Akad nikah sama dengan jual beli, yaitu karena merupakan perjanjian timbal balik ini dianggap sah dengan saksi dua orang perempuan disamping seorang laki-laki.[10]

d. Jumlah saksi

Saksi sekurang-kurangnya dua orang sebagaimana telah disebutkan pada hadist yang diriwayatkan oleh Dara al-Quthny dan Ibnu Hibban.

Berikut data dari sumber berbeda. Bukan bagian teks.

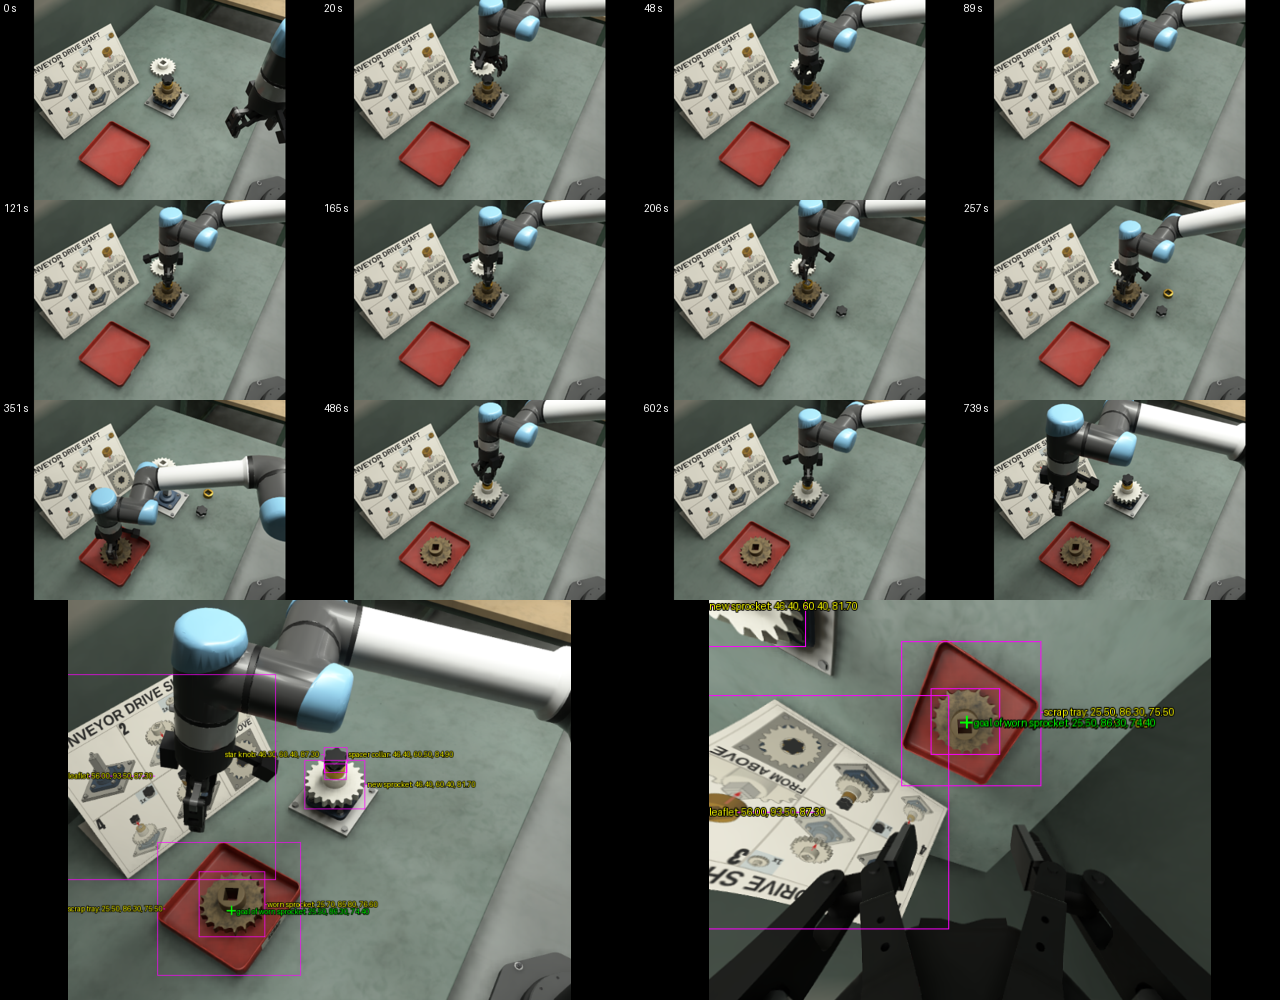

Hanafiyyah membenarkan dalam kasus seperti: seseorang menyuruh orang lain untuk menikahkan anaknya yang masih kecil (belum dewasa). Pada saat itu ada seorang laki-laki yang hadir bersama bapak anak wanita itu sebagai saksi. Pernikahan seperti ini dipandang sah , karena bapaknya ikut serta menyaksikan akad nikah itu. Berbeda sekiranya bapaknya tidak ikut menyaksikan, seperti tidak ada di tempat, nikah iu tidak sah karena saksi hanya seorang saja.[11]

e. Adil

Saksi harus orang yang adil walaupun kita hanya dapat melihat lahiriahnya saja. Demikian pendapat jumhur ulama. Syafi’iyyah, mereka menegaskan bahwa pernikahan dianggap tidak sah bila saksinya fasiq.

Berbeda dengan Hanafiyyah, adil tidak menjadi persyaratan yang mutlak dan orang fasiq pun dapat menjadi saksi karena tujuan saksi itu hadir untuk mengetahui bahwa pernikahan itu telah berlangsung. Menurutnya saksi itu cukup orang yang telah baligh, berakal, mendengar ucapan ijab dan qabul, merdeka, dan Islam.[12]

f. Islam

Para ahli fiqih berbeda pendapat tentang syarat-syarat menjadi saksi dalam perkawinan bila mana pasangan terdiri dari laki-laki muslim dan perempuan muslim, apakah saksinya harus beragama islam? juga mereka berpendapat jika yang laki-lakinya beragama islam apakah yang menjadi saksi boleh orang yang bukan islam?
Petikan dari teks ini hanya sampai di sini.